Three young Munich-based companies raised a total of almost 100 million euros in capital for their growth phase in the first half of 2016 alone. The digital fitness startup, founded in 2010, eGym announced in March that it had closed a Series C financing round of over €40 million. Launched in 2011, the smart home startup Tado announced in April that a new strategic investor had invested 20 million euros. In June, the big data startup, also founded in 2011, closed Celonis raised approximately 25 million euros in funding – in an initial financing round with external investors. News like this makes founders dream. A guest article by Larissa Kiesel from BayStartUP.
But: “You don’t just go out and raise $45 million.”"," says Philipp Roesch-Schlanderer, co-founder and CEO of eGym, summing it up. Behind this lies hard work in the market, ambitious growth plans, and the right direction from the start. And the capital market must also offer the right opportunities.
Where do the millions come from?
Typically, several investors, including international investors, invest in such double-digit million-euro rounds. HPE Growth Capital, a VC fund based in Amsterdam, joined eGym. Highland Europe, the European arm of US investor Highland, also participated in the current financing round. Highland had already invested around €11 million in 2014. Existing investors High-Tech Gründerfonds and Bayern Kapital with its Wachstumsfonds Bayern also participated in the round.

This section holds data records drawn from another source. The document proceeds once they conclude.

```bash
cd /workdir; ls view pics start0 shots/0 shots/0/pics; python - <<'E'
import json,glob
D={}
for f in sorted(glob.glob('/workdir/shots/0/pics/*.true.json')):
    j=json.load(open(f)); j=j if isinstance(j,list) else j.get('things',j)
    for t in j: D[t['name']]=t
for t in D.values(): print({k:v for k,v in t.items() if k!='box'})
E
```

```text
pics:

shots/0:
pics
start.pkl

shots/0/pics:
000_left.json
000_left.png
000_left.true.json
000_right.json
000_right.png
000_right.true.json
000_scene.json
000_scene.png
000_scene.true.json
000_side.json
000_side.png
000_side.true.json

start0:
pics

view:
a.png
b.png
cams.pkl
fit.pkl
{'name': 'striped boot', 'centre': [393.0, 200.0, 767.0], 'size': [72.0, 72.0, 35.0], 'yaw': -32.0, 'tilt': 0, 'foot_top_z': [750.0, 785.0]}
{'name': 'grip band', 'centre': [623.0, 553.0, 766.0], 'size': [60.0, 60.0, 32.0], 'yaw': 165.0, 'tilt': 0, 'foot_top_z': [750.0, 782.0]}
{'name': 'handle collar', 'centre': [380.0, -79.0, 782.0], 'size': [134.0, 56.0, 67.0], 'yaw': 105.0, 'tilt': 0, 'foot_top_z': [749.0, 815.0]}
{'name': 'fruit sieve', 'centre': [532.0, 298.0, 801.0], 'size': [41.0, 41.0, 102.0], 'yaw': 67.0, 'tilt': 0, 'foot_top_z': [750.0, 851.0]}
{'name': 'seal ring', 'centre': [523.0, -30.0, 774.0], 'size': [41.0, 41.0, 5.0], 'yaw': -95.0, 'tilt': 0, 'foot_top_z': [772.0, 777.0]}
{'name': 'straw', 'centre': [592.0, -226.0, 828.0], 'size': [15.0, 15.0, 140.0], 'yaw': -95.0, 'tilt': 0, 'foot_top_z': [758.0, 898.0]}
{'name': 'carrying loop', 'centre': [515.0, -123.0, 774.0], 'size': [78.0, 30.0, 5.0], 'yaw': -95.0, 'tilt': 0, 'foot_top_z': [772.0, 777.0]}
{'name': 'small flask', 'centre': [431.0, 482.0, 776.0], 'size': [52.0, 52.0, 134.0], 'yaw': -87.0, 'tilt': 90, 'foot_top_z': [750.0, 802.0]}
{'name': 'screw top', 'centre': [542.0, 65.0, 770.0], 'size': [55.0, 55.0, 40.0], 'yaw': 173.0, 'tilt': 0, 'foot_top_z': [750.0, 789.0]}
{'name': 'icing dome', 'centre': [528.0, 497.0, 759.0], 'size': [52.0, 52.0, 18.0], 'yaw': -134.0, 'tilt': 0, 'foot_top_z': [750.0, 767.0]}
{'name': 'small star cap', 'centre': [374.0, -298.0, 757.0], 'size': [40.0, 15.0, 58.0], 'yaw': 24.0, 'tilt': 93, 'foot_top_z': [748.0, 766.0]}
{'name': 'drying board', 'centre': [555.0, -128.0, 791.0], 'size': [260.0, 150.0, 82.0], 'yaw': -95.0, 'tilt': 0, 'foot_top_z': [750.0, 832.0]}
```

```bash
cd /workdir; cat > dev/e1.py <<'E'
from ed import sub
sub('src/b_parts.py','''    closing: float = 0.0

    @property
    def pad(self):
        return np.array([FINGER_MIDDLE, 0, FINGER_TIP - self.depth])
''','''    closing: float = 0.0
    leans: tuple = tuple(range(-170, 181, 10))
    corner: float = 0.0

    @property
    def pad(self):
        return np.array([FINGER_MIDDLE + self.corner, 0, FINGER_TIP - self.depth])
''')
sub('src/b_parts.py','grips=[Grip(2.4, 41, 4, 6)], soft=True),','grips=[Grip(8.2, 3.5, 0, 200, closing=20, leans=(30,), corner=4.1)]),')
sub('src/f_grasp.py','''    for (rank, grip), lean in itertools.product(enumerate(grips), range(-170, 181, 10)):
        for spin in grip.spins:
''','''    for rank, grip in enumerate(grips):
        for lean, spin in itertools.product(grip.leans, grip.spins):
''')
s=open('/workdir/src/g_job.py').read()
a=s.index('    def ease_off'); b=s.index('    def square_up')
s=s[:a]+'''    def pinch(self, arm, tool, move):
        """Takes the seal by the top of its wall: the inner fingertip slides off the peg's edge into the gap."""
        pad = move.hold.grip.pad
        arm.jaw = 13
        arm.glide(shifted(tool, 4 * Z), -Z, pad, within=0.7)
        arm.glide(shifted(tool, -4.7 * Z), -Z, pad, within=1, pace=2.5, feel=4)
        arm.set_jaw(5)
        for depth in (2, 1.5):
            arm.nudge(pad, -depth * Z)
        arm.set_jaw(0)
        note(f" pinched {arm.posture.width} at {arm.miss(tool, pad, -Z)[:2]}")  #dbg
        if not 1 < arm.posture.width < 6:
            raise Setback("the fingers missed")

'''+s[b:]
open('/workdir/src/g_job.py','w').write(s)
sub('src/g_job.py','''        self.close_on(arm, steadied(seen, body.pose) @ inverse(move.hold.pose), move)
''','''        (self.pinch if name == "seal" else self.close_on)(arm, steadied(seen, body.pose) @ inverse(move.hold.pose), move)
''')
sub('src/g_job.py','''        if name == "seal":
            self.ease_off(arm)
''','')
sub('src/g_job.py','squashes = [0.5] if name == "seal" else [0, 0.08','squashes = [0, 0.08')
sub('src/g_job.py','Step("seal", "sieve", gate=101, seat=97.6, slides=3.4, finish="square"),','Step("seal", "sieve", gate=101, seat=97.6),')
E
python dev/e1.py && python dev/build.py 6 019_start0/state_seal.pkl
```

The capital for Celonis comes from the US fund Accel Partners, best known for its Facebook investment, and from 83North (formerly Greylock IL) from Israel. Tado received the €20 million from Inven Capital, the investment firm of the pan-European energy company CEZ Group. In a 2015 financing round, Statkraft Ventures, the fund of the Norwegian energy giant Statkraft, as well as BayBG Bayerische Beteiligungsgesellschaft and Siemens Venture Capital had already invested over €15 million.
What investors and startup experts say
Investors, especially from the US, see many untapped opportunities in Europe's growth market. When eGym investor Highland launched its second European fund with €332 million in 2015, Fergal Mullen, co-founder and partner of Highland Europe, told the Financial Times: “The funding gap in Europe is obvious.” According to his estimates, six times more capital had been invested in the US than in Europe to date. The startup portal TechCrunch.com also described European entrepreneurs in an article about Highland Europe as tending to be "underfunded" and "over-syndicated": European startups often have to accept disadvantageous shareholder structures with too many investors and too small sums to finance growth.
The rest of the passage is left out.